Your Brother in The Lord -- Rik
|
889.14 | SNARFing with a Spin | SOLVIT::NIEMAN | | Fri May 03 1996 08:49 | 34 |
|
The following is a proposal with regards to the topic of SNARFing. Please
understand that I am merely making a suggestion --- NOT in any way stating
ANYTHING other than the fact that this is ONLY a suggestion.
The thought I have involves a "different SPIN" to the current acceptable
practice of SNARFing. It is my understanding that currently a SNARF can
be initiated whenever and wherever -- in order to interject humor -- all
for the purpose of boosting morale. There is no denying that humor DOES
offset the negative aspects of life and is often the right answer ("Yeah,
yeah -- that's the ticket!!!") to ensure a balance in life.
What I propose is that within the space of a legitimate response, should
a SNARF become apparent, the NOTE is NOT compromised by inserting a SNARF.
Instead -- provide the response accordingly. THEN, when out of that Note,
file the SNARF into the SNARF note & "chalk it up" (if "keeping score" is
desirable).
[i.e. NOTE 1010 is about THE HOLY SPIRIT'S ROLE IN THE CHURCH -- Response
10 makes an honest effort to address the issue and provide an important &
valid viewpoint. Afterwards, the writer of 1010.10 could file the SNARF
in the SNARF Note file.]
At any rate, the above is just an idea that could provide the sensitivity
to and maintain the integrity of the topic(s) and STILL ensure that humor
remain within the conference -- thereby assisting each of us in many ways.
Again, I am hopeful that my interjection with regard to SNARFing -- and
with my suggestion about the "SNARFing with a Spin" -- is NOT offensive
to anyone.
Loving you in The Lord,
Rik
|
889.15 | | PAULKM::WEISS | I will sing of the mercies of the LORD forever... | Fri May 03 1996 09:30 | 31 |
| I think my first reaction, Rik, is that before we come up with a solution, we
need to determine whether a problem actually exists. You were offended on
behalf of a brother - I've yet to hear whether that brother was actually
offended himself. There was agreement from one person that he didn't really
like snarfing, but had learned to just ignore it.
I'm not ignoring the fact that this bothers you, and I don't want to do
anything to cause stumbling, but:
1) Except in rare cases, I still can't see this as anything other than
harmless fun, easily ignored by those who choose not to participate.
2) We've been happily doing this for years.
3) Formalizing it will kill it.
4) Are you suggesting some sort of moderatorial action toward 'inappropriate'
snarfing?
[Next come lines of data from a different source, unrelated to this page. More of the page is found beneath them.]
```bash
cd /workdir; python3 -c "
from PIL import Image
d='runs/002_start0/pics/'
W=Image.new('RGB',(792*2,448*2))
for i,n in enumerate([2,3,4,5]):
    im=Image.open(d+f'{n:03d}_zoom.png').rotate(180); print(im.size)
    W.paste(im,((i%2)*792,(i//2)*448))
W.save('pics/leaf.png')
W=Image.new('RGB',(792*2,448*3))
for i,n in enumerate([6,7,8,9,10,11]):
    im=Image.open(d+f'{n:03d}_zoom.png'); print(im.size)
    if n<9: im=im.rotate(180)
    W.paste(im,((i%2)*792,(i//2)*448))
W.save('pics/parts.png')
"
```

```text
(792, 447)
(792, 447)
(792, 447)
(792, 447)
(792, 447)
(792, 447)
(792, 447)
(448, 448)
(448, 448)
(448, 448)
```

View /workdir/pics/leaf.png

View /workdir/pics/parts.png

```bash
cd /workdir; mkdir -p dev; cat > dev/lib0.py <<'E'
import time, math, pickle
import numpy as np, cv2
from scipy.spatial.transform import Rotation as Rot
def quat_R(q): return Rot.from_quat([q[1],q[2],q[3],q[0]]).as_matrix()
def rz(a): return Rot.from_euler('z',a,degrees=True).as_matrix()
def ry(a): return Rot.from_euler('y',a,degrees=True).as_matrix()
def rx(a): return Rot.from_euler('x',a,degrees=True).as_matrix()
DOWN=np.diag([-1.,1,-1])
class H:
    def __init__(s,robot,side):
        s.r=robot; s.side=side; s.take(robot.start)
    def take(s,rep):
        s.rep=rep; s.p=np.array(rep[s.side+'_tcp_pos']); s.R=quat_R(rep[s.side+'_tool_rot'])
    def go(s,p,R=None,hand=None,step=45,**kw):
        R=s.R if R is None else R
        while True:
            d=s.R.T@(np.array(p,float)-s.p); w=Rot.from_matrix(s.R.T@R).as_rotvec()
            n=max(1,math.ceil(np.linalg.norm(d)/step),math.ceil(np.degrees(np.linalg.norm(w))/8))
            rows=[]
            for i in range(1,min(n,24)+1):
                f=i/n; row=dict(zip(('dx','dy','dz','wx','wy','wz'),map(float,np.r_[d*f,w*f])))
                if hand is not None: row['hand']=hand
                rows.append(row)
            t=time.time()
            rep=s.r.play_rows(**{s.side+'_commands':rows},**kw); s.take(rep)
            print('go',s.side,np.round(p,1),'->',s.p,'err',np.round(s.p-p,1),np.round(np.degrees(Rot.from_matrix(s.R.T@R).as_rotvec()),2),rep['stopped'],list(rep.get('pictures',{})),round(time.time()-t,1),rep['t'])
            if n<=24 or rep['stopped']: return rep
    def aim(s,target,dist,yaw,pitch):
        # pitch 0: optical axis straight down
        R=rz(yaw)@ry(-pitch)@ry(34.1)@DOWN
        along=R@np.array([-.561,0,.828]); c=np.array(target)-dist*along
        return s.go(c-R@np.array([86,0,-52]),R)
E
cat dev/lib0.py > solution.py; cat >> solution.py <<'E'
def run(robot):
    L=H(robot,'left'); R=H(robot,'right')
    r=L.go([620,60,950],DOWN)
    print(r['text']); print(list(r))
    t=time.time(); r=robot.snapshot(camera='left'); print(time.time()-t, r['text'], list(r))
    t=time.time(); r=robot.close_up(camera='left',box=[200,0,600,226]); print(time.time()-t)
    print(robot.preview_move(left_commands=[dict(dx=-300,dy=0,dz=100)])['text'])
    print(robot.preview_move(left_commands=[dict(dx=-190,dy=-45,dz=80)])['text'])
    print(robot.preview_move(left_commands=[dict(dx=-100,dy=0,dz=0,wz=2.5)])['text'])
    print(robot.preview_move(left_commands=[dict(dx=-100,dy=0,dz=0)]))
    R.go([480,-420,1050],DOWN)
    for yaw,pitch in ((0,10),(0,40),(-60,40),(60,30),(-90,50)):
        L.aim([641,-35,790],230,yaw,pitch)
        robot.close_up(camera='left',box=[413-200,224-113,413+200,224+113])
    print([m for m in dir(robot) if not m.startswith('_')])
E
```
Moderators have enough to do already.
***
Can I ask this of other participants, including Read-onlies? Is snarfing
ever a cause of stumbling for you? I'm not asking if you don't care for it,
or if you just ignore it. That's fine. I'm asking - does a snarf in the
middle of a discussion cause you to feel anger or annoyance or offense?
If we *ARE* being a cause of stumbling because of snarfing, regardless of
whether there is anything wrong with it in and of itself, then I'll be the
first to suggest that we eliminate it.
Paul
|
889.16 | FRANS | GIDDAY::CAMERON | And there shall come FORTH (Isaiah 11:1) | Mon May 06 1996 06:55 | 27 |
| Re: Note 889.15 by PAULKM::WEISS
>Can I ask this of other participants, including Read-onlies? Is snarfing
>ever a cause of stumbling for you?
No, never. I like it.
>[...] I'm asking - does a snarf in the
>middle of a {NOTES} discussion cause you to feel anger or annoyance or offense?
No.
In my relationships with others in my local physical church, I often
interject small tidbits of unrelated information, even into "solemn"
occasions. Many of them are non-verbal; a sigh, a wink, a grin, a nod,
a cackle, lots of things I can't do easily in notes.
I say to those who have a problem with this that I firmly believe the
problem is yours, and not mine. I am me. I'm not going to radically
change my behaviour at such a low level just to please you, even if you
do claim that it is a "stumbling" for you. I'd work to re-educate you
instead. It is simpler for me to do this than to try to change. I'd
rather leave.
Offense, like beauty, is in the eye of the beholder.